A
HORA BENFAZEJA DA TARDE
Gosto quando entro em casa pela
tardinha e não pretendo mais sair. Respiro profundamente aliviada ao fechar a
porta. Ao contrário de “Ana”, a personagem de Clarice Lispector no conto
“Amor”, não temo a hora perigosa da tarde. Talvez porque eu já esteja mais
velha e minha mãe dizia que com a maturidade as questões vão se resolvendo
naturalmente. Talvez porque eu goste mais desta hora quando o dia ameaça ir
embora para dar lugar à noite e eu sinceramente sou mais da penumbra, das
sombras, das cores do crepúsculo e dos sussurros da noite. Ou talvez
simplesmente porque “Deus me deu um amor no tempo da madureza ... pois que tenho
um amor.”, como dizia Carlos Drummond.
E o que é um amor? É alguém que veio
ao meu encontro ou eu que fui ao seu encalço ou vice-versa e passamos a
caminhar lado a lado. Não somos almas gêmeas, muito pelo contrário, somos almas
infinitamente diferentes. Com ele aprendi a amar as diferenças. Eu padeço de
TOC, ele de TOQUES de carinho, de amor, de magia, de abraços, de amassos e
enlaços. Eu não sei cozinhar, ele é meu CHEF, não CHEFE, e sim aquele
alquimista que transforma os alimentos em comidas maravilhosas.

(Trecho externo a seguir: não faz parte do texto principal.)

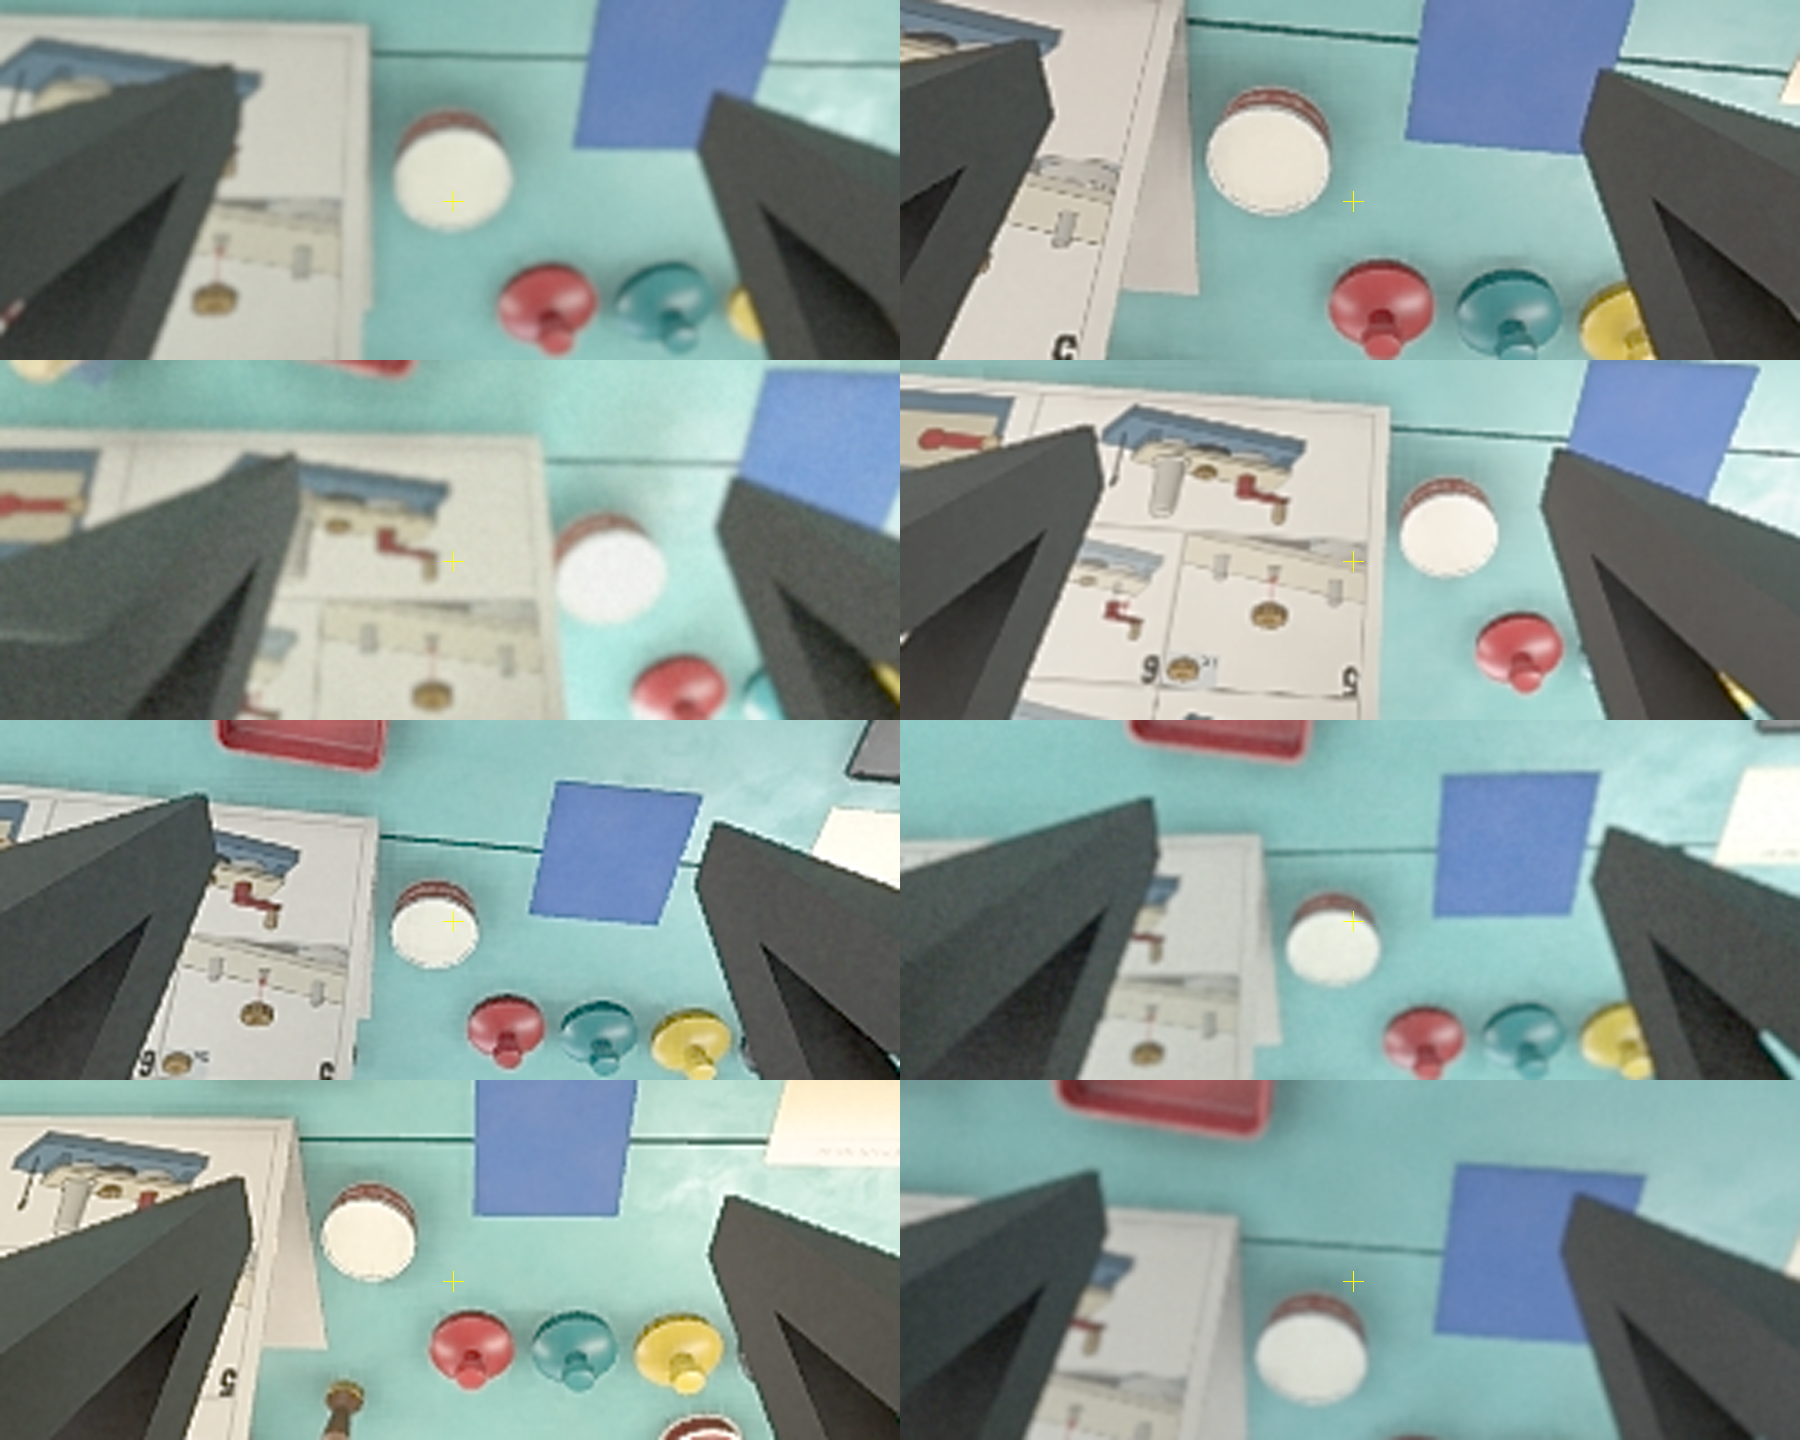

O que é um amor? Aquele cara que
está em casa e quando eu chego eu digo: Beemm, cheguei. E eu sei que ele está
lá em cima e que vai me acenar da escada. E se ele não faz isso eu subo e
percebo que a casa é nada sem a sua presença. Aquele cara que quando eu me queixo
de dor de cabeça, ele finge que vai tirar a dor, apertando um ponto no meio da minha
testa e outro na coluna porque (ele me explica) ambos convergem para o
meridiano tântrico que faz expandir a força em direção ascendente até o 7º
Chakra, localizado no topo da cabeça.
O que é um amor? Para mim é aquilo
que chega pra gente “sempre mais do que vem nos milagres”. Agora consigo
entender melhor este verso de Cecília Meireles.
Contudo, só tive mesmo a certeza de
que era de fato o amor de minha vida quando há muito saboreamos um café com pão
assistindo ao por do sol em certa hora benfazeja da tarde. Senti uma felicidade
que pulsava tão forte no meu peito que pensei que estava morrendo do coração.
Nunca a vida me pareceu tão simples, tão certa, tão plena, tão perfeita! Fechei
os olhos para reter aquele momento mágico e guardar no recanto mais secreto de
minha alma. Era o meu amor que entrou em minha vida, ousado e gentil,
alimentando minha devastada carência, minha alma e corpo sequiosos de amor. Só
me lembro que tive uma imensa vontade de chorar de ternura. Entendi que isso
devia ser o que dizem ser o tal do amor.
E quando chega certa hora benfazeja
da tarde, eu me quedo, encantada, e assisto aos últimos raios do sol que se põe
e ao milagre do dia que se torna noite sem que a gente nunca perceba e me sinto
despudoradamente feliz, pois que tenho um amor.